Nell’elenco di “machiavellici buoni”, il rabbino aggiunge anche il Presidente americano Harry Truman, il quale “quando sganciò le bombe atomiche su Hiroshima e Nagasaki, non aveva intenzione di vincere il Nobel per la pace”, ricordando al contempo che Israele “non adotterebbe mai tattiche estreme come il bombardamento indiscriminato di civili innocenti”, dal momento che esso è sempre impegnato a perpetrare “attacchi chirurgici” contro i suoi nemici (ma siamo davvero convinto che sia così…?).

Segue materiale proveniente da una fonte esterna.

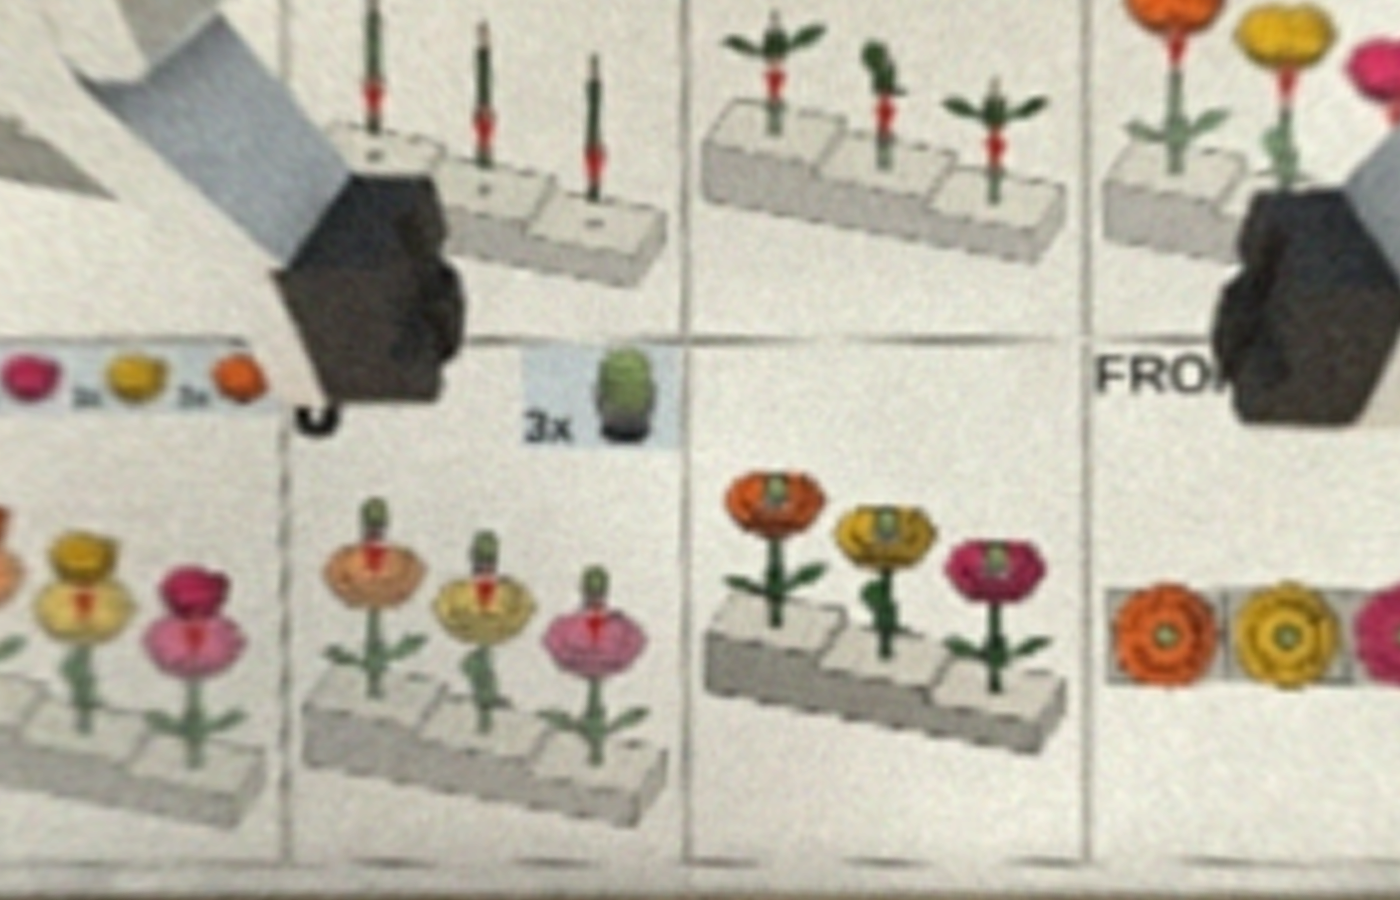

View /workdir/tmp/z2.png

Il rabbino conclude con un argomento che strizza l’occhio alla destra repubblicana:

“Coloro che consentono il genocidio di Hamas, come le Nazioni Unite (organizzazione antisemita e immorale) e il Qatar, devono essere combattuti e la loro reputazione deve essere distrutta. Abomini americani come Ilhan Omar e talebani come Rashida Tlaib devono essere continuamente attaccati dai media per il loro odio, il loro fanatismo e il loro antisemitismo. […] L’AIPAC [la più importante lobby ebraica negli USA, ndt] dovrebbe spendere una fortuna per far eleggere quei candidati che sfidano i nemici di Israele. E questo vale per tutti i legislatori americani antisemiti come Alexandria Ocasio-Cortez, anche se sappiamo di non poterli sconfiggere. Tuttavia, va messo loro alle calacagna un avversario che li attaccherà senza sosta solo per dimostrare che [noi ebrei] non li temiamo e vogliamo smascherare il loro pregiudizio antiebraico“.

Lo scopo di tutto ciò è di “fare il possibile per evitare di salire su quel treno”, intendendo ovviamente un treno diretto ad Auschwitz, come scrive infine il rabbino in lettere maiuscole, ventilando la possibilità di “nuove leggi razziali” antiebraiche negli Stati Uniti.

Ogni commento pare superfluo, ma si può comunque evidenziare la grande confusione dell’Autore, che crede ancora di rivolgersi all’America anni ’60 delle grandi battaglie progressiste o di esprimersi in un contesto dove le comunità ebraiche sono ancora considerate totalmente separate dalla politica dello Stato d’Israele. L’idea che gli ebrei puntino poi a “farsi amare” è a dir poco risibile, se consideriamo come sia proprio il loro atteggiamento nei confronti dell’americano medio, dipinto come un minus habens, una pecora matta, uno stupratore patriarcale, un suprematista bianco naturaliter razzista, ad aver suscitato un nuovo antisemitismo in una base elettorale tradizionalmente filo-israeliana.

Dietro al bisogno da parte delle comunità israelite di abbracciare continuamente l’ultima avanguardia “progressista” al di fuori dei confini dello Stato ebraico cela forse obiettivi più ampi e ulteriori alla mera propaganda o al semplice desiderio di apparire come “maestri d’umanità” e “primi della classe”. È forse su questo che gli intellettuali dovrebbero iniziare a interrogarsi, più che rifarsi a quel misto di vittimismo e paranoia (l’immagine del “treno”) che al giorno d’oggi ha più a che fare con la psicologia e la metafisica che con la politica e la storia.